Hunter presented the Military History Channel's acclaimed Bomb Hunters documentary and was named as one of the top 5 Inspirational Speakers of 2011 by the JLA Speakers Agency. In 2012 he was selected to be one of 15 Ambassadors for Prime Minister David Cameron's youth development initiative, the National Citizen Service.
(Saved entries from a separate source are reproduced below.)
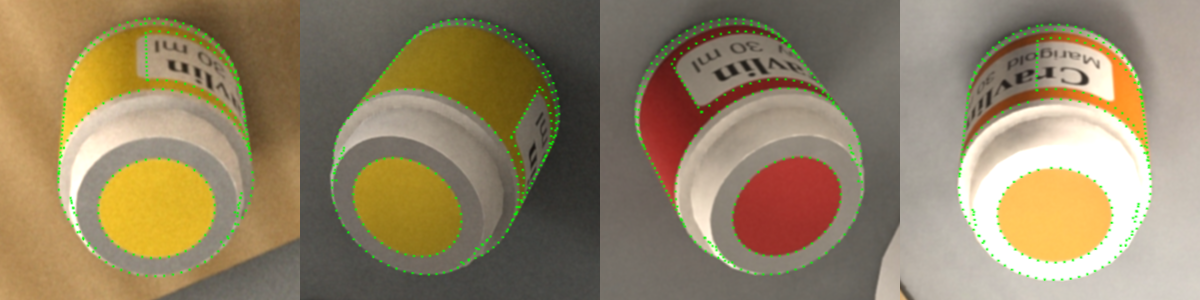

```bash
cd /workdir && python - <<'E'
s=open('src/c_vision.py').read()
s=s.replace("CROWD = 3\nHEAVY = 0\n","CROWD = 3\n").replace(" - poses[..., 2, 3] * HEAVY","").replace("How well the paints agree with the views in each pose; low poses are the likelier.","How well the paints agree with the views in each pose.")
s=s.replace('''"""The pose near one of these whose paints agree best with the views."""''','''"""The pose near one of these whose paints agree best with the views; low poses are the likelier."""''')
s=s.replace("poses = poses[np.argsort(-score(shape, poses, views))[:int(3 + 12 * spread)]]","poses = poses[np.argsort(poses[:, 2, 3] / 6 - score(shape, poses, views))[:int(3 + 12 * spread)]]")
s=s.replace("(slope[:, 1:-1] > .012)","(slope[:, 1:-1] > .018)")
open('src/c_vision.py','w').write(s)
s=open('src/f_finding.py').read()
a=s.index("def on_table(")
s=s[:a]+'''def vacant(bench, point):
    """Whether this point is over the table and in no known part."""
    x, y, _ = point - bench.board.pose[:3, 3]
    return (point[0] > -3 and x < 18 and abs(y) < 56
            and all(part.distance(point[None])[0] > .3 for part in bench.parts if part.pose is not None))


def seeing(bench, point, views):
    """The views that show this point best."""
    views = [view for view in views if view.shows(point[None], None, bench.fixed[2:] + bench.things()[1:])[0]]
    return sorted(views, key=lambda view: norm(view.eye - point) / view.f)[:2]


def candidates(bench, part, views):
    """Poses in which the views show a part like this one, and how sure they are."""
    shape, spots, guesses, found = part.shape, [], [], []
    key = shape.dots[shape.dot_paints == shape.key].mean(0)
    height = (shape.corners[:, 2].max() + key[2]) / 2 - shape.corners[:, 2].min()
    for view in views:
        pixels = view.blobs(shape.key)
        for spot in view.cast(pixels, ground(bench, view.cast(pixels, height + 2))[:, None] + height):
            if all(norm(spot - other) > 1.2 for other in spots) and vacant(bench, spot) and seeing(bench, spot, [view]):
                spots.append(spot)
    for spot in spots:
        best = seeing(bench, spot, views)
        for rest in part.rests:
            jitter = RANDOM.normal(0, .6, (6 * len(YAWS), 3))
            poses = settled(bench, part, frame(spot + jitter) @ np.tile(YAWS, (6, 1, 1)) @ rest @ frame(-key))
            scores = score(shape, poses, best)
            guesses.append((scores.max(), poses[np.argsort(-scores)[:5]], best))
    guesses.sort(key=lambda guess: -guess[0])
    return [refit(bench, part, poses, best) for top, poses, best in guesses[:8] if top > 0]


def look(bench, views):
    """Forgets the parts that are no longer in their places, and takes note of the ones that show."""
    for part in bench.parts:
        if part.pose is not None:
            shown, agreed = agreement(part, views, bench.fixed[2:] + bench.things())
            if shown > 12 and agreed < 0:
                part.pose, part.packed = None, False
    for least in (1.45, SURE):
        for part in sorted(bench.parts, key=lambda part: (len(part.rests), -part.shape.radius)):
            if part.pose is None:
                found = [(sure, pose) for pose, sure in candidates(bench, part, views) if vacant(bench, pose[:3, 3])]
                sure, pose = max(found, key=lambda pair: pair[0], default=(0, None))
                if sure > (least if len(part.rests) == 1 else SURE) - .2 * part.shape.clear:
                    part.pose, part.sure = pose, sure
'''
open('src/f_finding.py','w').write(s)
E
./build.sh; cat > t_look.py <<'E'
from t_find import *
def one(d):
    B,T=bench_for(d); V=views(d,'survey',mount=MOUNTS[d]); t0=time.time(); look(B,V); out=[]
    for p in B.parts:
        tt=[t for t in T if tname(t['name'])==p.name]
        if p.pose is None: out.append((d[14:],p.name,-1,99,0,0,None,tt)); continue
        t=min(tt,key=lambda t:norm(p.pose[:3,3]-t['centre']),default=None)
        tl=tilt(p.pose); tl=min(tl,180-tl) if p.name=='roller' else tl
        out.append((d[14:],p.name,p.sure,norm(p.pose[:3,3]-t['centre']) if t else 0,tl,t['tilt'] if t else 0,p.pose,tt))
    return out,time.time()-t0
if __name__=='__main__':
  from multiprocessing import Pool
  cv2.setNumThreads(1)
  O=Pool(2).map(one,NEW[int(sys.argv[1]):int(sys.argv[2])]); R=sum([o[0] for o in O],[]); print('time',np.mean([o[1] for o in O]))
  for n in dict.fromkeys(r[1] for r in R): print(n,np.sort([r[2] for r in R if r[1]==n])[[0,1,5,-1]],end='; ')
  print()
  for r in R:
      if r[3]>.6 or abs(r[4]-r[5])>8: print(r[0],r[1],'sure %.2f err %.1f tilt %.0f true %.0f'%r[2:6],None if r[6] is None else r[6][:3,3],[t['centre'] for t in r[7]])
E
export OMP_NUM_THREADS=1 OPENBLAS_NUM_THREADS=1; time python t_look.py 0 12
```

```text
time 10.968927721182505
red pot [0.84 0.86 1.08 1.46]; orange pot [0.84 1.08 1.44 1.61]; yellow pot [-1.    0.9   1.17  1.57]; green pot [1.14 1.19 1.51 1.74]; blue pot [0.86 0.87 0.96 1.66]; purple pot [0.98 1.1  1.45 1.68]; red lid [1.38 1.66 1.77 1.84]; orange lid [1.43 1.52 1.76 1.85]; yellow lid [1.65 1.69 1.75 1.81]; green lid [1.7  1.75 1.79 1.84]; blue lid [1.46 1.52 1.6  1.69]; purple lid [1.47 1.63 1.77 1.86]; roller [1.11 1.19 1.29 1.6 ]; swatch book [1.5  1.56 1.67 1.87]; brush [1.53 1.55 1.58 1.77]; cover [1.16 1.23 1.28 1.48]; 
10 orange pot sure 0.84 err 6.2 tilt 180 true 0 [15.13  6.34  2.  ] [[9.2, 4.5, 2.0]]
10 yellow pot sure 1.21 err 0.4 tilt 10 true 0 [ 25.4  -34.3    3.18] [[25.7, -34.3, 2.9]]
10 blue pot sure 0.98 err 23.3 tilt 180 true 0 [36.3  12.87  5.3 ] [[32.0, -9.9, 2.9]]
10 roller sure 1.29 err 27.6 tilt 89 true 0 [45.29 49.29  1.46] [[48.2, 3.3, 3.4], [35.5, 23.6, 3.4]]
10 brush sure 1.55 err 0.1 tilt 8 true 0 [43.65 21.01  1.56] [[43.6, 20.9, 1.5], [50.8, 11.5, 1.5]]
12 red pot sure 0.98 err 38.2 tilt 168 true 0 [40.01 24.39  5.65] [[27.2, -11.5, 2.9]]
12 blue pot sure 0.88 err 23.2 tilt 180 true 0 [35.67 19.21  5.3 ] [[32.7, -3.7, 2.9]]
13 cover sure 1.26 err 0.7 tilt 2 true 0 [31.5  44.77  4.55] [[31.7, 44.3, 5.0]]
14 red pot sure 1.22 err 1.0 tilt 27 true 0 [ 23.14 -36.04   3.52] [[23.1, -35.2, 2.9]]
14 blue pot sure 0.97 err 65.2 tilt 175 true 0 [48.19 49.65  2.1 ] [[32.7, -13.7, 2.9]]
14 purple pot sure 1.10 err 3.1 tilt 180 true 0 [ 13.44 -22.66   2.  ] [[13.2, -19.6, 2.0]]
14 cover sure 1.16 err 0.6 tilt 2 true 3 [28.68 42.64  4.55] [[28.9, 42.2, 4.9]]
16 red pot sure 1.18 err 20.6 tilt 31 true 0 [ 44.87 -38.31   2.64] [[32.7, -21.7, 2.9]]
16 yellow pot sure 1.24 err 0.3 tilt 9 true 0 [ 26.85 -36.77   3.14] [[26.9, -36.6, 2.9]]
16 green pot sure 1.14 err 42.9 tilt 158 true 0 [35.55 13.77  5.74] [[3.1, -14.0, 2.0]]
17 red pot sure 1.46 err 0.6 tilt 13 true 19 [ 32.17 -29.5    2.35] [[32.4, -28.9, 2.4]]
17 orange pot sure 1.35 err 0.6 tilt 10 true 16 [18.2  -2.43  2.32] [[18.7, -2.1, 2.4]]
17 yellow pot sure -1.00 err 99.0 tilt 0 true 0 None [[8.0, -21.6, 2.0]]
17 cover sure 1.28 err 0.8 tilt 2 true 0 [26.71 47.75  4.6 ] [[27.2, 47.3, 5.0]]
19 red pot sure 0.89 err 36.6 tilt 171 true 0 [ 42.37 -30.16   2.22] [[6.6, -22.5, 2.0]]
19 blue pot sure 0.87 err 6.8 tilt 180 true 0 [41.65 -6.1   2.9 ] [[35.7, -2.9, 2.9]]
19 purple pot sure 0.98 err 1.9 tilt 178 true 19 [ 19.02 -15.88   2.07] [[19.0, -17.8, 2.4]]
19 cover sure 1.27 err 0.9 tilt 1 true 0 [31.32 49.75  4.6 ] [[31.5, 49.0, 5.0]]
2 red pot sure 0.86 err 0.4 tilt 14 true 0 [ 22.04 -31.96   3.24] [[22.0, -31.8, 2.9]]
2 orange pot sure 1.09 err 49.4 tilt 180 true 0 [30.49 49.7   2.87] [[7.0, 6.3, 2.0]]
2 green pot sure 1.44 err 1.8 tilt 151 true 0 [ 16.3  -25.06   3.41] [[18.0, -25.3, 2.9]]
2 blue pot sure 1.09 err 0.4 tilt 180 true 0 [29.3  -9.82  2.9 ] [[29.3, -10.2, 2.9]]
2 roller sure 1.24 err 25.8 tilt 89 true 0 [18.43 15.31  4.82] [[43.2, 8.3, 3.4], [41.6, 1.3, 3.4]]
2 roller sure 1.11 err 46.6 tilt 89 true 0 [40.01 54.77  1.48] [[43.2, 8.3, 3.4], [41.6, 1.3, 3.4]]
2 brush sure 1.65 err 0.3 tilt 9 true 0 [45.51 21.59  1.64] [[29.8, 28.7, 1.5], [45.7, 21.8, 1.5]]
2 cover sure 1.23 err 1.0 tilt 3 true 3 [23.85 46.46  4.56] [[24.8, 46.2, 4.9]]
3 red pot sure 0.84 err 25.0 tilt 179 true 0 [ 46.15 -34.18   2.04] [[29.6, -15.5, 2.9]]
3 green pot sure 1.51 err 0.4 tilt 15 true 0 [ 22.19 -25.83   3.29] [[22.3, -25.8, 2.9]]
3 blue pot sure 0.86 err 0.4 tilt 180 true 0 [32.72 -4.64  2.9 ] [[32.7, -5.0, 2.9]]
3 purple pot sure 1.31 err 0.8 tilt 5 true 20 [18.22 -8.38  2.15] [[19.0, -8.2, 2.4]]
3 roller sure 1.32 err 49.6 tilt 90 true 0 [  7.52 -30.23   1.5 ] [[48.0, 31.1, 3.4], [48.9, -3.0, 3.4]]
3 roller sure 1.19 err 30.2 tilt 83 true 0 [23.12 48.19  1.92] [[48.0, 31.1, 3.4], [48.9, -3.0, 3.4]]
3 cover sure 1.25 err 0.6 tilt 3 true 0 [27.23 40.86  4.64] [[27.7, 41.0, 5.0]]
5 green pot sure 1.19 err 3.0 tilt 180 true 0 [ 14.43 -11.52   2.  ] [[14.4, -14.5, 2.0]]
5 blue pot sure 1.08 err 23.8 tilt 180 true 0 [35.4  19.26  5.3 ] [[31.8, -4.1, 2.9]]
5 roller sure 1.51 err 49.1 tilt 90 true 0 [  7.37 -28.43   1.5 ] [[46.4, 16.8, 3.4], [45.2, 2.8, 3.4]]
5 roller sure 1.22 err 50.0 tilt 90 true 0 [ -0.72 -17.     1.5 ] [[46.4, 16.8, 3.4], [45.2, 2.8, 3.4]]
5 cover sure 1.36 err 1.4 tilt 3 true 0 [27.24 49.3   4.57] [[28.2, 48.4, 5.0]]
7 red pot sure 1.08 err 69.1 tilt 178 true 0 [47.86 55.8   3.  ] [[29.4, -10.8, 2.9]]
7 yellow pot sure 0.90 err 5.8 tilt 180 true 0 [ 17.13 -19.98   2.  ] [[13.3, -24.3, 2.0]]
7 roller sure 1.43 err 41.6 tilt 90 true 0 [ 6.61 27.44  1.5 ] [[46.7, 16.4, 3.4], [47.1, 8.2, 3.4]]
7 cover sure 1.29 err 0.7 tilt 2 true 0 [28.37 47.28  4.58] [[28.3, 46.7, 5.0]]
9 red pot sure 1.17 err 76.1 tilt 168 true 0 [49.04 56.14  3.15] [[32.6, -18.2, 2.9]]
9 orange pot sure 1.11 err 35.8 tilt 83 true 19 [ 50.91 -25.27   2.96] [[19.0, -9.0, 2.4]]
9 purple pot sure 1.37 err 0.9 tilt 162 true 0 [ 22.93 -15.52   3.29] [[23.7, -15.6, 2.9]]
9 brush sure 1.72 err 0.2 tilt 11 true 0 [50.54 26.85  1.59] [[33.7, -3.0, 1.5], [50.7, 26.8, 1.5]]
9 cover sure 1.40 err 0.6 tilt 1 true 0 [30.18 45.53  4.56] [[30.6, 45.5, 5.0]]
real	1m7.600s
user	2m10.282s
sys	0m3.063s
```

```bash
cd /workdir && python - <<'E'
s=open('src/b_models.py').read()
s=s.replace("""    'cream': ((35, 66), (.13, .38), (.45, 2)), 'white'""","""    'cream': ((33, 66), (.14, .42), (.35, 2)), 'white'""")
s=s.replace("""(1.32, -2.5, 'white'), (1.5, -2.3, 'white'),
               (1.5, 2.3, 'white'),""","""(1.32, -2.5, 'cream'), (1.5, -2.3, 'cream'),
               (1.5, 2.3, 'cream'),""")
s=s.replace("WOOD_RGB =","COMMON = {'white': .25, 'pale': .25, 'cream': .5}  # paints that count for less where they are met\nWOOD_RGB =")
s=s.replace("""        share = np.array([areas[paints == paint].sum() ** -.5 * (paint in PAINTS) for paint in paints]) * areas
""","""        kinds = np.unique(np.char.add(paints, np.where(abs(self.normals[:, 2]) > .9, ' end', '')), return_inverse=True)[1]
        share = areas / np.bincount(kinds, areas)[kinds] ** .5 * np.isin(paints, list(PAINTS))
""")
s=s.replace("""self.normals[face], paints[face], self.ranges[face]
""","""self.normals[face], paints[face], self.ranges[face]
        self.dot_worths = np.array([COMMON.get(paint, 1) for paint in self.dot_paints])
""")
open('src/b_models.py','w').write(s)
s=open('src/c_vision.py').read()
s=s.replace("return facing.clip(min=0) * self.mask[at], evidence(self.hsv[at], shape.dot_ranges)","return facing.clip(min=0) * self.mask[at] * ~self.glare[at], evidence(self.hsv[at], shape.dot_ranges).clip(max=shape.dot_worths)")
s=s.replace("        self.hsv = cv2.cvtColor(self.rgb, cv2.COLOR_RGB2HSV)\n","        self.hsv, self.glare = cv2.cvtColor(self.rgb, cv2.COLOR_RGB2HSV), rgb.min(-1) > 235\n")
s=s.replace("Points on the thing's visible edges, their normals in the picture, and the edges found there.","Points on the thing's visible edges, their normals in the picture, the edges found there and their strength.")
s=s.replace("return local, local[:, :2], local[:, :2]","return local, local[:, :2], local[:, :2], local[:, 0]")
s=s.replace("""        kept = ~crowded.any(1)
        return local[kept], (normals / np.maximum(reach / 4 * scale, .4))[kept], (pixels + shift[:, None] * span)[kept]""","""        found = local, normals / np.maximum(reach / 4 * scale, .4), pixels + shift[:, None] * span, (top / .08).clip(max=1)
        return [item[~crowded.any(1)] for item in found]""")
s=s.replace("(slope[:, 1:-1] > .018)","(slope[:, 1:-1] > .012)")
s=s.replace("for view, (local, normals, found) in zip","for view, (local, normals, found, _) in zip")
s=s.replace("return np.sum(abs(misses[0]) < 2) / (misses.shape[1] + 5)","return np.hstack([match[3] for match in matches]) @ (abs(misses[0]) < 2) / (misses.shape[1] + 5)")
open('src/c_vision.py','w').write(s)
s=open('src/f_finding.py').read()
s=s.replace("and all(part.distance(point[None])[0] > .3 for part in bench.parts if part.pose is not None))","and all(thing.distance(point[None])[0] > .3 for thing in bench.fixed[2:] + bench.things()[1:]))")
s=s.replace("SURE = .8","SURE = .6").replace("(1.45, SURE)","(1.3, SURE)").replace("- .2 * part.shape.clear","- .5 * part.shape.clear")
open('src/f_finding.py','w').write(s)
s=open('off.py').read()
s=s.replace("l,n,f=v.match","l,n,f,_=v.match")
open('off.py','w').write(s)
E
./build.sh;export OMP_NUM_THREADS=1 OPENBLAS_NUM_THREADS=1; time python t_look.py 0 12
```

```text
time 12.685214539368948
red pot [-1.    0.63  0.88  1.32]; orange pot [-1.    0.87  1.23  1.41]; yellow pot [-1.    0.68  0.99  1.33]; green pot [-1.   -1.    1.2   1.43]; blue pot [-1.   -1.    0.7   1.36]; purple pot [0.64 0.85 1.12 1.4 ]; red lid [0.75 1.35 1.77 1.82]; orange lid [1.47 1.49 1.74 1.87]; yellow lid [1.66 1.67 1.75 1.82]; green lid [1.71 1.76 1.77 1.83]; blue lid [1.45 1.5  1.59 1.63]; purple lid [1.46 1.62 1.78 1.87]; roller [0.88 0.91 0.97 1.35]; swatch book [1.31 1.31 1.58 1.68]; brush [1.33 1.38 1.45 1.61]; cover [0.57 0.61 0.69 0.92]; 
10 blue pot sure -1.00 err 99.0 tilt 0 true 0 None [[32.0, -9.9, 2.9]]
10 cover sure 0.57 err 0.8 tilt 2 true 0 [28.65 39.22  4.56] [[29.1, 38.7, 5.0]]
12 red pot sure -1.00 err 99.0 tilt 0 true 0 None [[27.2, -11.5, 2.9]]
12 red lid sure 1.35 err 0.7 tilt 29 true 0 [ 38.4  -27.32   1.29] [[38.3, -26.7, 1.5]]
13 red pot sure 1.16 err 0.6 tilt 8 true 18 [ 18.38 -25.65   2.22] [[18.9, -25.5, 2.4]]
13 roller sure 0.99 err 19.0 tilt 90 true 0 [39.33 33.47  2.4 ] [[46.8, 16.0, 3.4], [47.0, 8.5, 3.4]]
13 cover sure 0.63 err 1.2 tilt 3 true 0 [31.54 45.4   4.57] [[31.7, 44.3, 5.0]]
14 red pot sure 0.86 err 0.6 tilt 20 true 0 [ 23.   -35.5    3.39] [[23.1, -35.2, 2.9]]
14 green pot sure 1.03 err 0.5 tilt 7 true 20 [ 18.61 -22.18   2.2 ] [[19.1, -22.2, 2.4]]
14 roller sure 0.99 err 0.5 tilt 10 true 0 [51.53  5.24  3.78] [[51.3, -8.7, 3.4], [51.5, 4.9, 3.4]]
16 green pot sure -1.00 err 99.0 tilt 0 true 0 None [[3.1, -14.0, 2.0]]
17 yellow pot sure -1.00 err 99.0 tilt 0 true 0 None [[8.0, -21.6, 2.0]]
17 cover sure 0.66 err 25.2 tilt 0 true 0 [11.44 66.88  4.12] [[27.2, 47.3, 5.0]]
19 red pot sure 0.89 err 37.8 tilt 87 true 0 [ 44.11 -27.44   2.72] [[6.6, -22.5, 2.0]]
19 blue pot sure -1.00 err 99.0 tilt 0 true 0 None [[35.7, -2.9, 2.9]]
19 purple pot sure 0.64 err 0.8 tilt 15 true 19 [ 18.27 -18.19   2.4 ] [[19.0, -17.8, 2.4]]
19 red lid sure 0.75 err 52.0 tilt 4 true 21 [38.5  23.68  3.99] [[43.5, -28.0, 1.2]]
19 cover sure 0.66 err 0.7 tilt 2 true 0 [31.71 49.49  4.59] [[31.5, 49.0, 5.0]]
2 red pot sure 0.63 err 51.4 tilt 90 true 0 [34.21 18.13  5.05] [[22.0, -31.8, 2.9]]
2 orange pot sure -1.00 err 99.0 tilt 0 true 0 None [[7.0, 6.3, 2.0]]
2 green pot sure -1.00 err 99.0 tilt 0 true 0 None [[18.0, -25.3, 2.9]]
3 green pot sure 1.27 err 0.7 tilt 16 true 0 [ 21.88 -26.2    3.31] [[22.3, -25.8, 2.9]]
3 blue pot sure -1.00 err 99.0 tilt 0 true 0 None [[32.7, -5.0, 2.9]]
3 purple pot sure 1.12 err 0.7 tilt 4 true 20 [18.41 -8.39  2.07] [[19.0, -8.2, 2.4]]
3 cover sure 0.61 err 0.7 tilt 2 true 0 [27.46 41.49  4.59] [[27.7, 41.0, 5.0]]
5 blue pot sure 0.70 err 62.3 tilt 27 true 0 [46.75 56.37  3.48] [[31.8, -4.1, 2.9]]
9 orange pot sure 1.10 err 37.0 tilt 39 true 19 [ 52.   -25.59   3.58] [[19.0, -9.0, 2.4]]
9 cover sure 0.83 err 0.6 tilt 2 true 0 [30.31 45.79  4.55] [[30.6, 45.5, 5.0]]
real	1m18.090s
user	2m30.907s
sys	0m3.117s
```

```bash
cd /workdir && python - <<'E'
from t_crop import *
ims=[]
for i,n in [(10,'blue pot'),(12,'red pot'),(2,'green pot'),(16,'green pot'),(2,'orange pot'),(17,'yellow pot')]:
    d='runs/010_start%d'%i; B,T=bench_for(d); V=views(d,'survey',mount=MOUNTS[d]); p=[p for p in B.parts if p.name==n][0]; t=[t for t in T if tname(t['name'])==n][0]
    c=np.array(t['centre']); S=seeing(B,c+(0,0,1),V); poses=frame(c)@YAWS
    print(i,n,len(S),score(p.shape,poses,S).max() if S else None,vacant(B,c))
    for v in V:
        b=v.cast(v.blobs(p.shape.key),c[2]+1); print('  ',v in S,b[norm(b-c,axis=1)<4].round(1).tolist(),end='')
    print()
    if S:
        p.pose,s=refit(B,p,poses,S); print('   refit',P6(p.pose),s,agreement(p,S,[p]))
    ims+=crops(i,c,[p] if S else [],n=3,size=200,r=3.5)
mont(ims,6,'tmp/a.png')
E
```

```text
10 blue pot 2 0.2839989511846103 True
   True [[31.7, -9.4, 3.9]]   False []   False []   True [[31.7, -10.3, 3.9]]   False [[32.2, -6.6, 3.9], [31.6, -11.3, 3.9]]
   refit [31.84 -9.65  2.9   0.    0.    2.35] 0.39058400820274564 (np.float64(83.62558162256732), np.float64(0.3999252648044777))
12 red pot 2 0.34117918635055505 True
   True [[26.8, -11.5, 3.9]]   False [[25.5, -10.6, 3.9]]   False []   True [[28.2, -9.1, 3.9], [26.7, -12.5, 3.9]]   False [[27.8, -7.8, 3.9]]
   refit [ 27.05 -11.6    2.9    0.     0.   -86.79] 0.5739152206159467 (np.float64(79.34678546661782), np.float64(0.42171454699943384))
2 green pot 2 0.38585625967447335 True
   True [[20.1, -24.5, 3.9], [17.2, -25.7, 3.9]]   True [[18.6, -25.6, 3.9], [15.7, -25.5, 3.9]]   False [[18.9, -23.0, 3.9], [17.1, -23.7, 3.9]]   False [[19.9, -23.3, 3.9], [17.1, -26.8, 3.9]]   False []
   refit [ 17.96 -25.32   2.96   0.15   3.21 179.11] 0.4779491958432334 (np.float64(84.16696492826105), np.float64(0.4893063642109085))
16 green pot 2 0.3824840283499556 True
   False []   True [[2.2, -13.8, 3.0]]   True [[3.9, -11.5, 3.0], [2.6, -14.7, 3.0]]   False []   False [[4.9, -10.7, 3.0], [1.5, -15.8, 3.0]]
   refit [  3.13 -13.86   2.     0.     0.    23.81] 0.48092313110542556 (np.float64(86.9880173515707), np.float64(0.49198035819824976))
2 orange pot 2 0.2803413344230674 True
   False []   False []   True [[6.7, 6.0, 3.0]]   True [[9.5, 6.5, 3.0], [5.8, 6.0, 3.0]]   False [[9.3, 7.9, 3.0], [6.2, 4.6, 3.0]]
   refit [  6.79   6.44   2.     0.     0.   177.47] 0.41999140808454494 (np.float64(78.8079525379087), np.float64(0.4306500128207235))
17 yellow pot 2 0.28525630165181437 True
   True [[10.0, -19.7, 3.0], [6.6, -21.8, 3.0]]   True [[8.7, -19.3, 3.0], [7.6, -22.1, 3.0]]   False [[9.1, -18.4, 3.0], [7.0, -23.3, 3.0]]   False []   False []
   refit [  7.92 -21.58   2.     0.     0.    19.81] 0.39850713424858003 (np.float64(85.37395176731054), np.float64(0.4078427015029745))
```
He is also a supporter and donator to numerous military charities including Help for Heroes, Veterans in Action, Tickets for Troops, Walking With The Wounded, Combat Stress, The British Forces Foundation, Global Enduro, Change Step and BLESMA for which he trained to run the 2009 London Marathon while wearing a complete bomb disposal suit, completing it in 6hrs 56mins and setting a new world record.

==Published work==
Hunter's first book, Eight Lives Down, was published in October 2007. It covers the four-month period he served as a Bomb Disposal Operator in Iraq. Its sequel, Extreme Risk, published in May 2010, charts his journey into bomb disposal.

Hunter has also co-written two teenage novels with children's writer Steve Cole. The first, Tripwire, was published in April 2010, and its sequel, Deathwing, was published in July 2011.